Während um uns alles ständig schneller und hektischer wird, besteht mancher auf Entschleunigung. Statt hastigem Essen Slowfood, Cittaslow für schöneres Wohnen in der Stadt, Slowretail beim Handel. Tatsächlich entdecken immer mehr Menschen die Langsamkeit als Gewinn für sich selbst. Vereinfache dein Leben, lautet ihre Devise. Anderen fällt das ziemlich schwer. „Die leichteste Weise der Existenz ist in der Kunst“, schrieb Bertolt Brecht im Kleinen Organon für das Theater. Wie man am Freitagabend erleben konnte, gilt dieser Satz gerade auch für Musik.
Musik, die aus der Stille kommt, kann sehr sinnlich sein. Besonders bei einer so guten Sängerin wie der dunkelhaarigen Solveig Slettahjell aus Norwegen. „Tarpan Seasons“ heißt ihr jüngstes Album, das sie im Bix, der letzten Station ihrer Deutschlandtournee, vorstellt. Tarpane sind eine ausgestorbene Wildpferdrasse, und Schlagzeuger Per Johansen ist stolzer Besitzer eines dieser rückgezüchteten Tiere. Beim Schreiben der Songs, sagt die die 38-jährige Sängerin, habe sie sich manchmal gefühlt, als schaue ihr ein Cowboy über die Schultern. Der hätte an ihren Liedern bestimmt so viel Freude gehabt wie die Leute im Bix, die lächelnd den Slow-Motion-Mix aus Country, Blues, Soul und Jazz genießen und begeistert applaudieren.
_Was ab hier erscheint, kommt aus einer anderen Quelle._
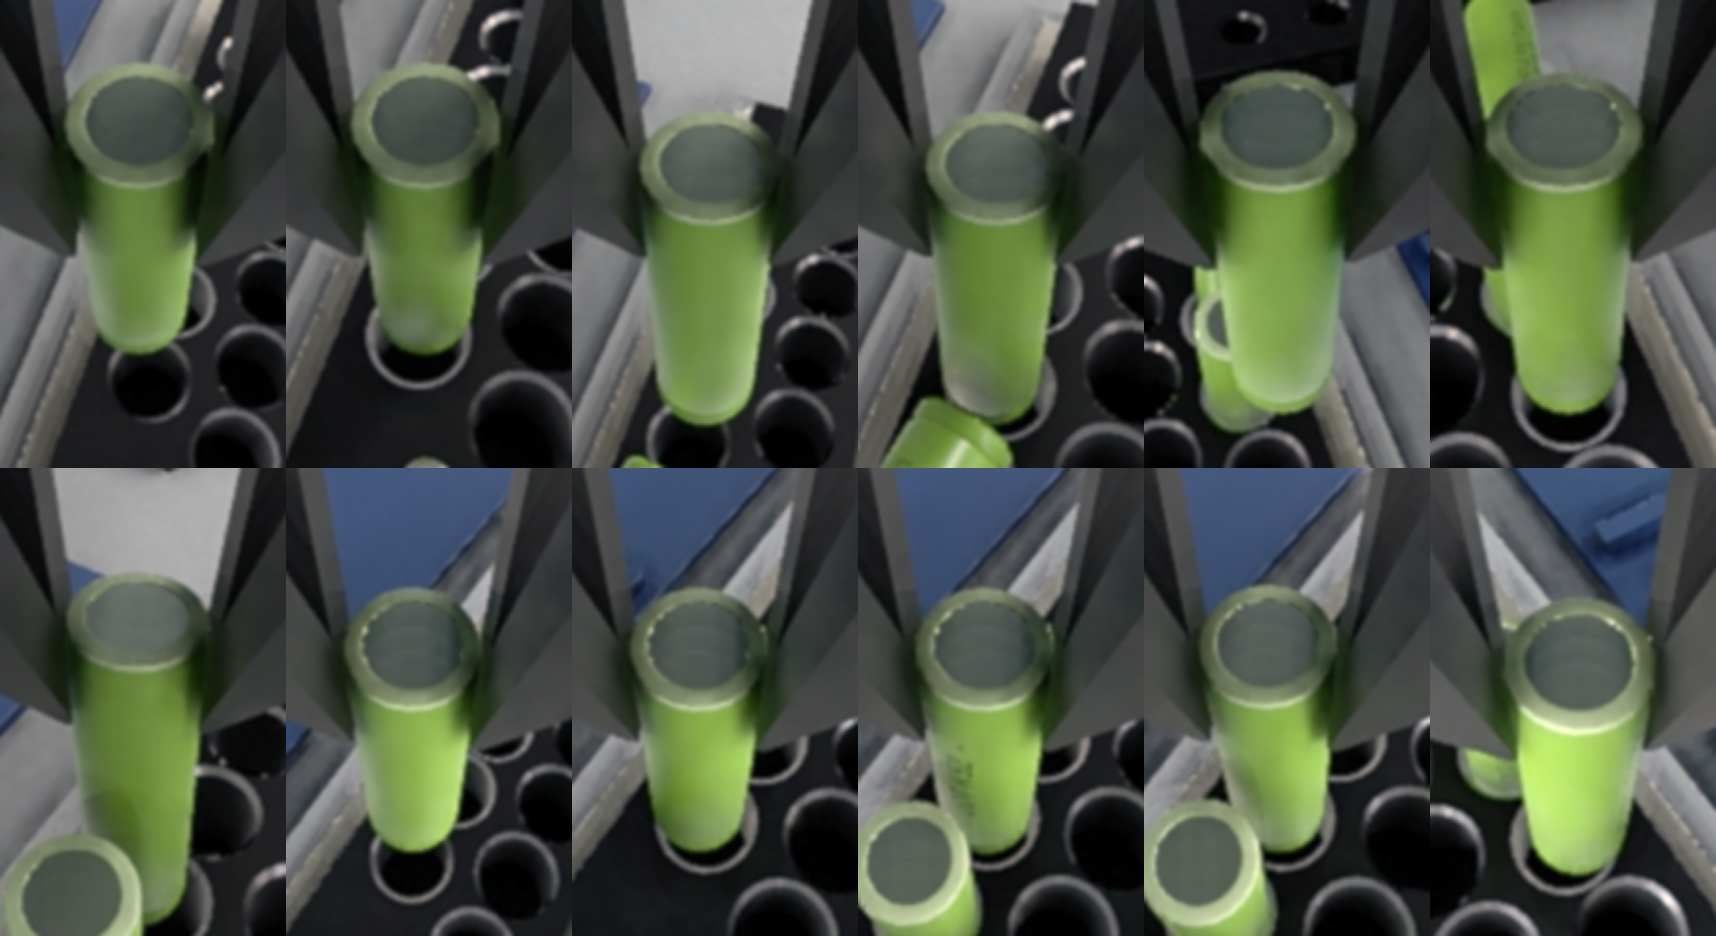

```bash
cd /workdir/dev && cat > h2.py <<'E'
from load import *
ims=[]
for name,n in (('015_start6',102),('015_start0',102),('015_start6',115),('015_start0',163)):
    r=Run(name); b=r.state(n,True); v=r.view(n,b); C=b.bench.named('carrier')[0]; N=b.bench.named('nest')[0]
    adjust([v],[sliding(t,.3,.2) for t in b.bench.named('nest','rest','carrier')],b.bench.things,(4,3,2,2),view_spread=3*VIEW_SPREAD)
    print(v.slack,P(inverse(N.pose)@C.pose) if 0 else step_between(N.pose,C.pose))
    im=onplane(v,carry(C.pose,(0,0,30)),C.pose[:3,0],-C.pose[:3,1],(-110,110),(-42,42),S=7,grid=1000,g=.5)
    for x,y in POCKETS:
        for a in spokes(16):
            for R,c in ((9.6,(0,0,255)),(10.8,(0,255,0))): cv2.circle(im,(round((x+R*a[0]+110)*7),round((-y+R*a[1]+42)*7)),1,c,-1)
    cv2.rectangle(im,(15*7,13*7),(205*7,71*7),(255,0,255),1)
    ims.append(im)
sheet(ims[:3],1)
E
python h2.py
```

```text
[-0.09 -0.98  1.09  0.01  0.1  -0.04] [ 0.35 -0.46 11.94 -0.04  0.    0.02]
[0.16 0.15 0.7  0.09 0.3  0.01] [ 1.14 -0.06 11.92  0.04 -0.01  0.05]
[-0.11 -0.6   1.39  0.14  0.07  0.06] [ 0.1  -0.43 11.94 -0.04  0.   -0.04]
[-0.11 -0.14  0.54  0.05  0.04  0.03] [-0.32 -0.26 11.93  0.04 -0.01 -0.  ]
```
„Soul“ heißt das erste Wort, das sie singt. So beginnt „Precise Content“, der Opener des Konzerts und der neuen CD. Beseelte Musik macht das sehr gut eingespielte Quintett mit der starken Sängerin in der Tat: Musik, die zu atmen scheint.. Ruhig pulsiert der Bass, weich streichelt der Drummer mit den Besen seine Felle, wolkige Trompetentöne wechseln mit geschmeidigen Gitarrenklängen, durchblendet von winzigen schabenden Störgeräuschen aus dem Computer. Mit geschlossenen Augen singt und genießt Solveig Slettahjell die Lieder. Sie dehnt die Silben und lässt sie auf der Zunge schmelzen wie Karamell. Obwohl sich diese Musik unter weit geschwungenen Bögen ruhig entfaltet, entsteht eine geheimnisvolle Spannung, die die Menschen elektrisiert. Ein diskreter Groove treibt sie an wie Wasser ein Mühlrad. Darüber strahlt die weibliche Stimme, der Intonationsprobleme und Phrasierungsschwierigkeiten völlig fremd zu sein scheinen. Am schönsten ist der „December Song“, eine süße Sehnsuchtsballade, die in einem trägen Dreivierteltakt weich und leise durch den Klangraum schaukelt.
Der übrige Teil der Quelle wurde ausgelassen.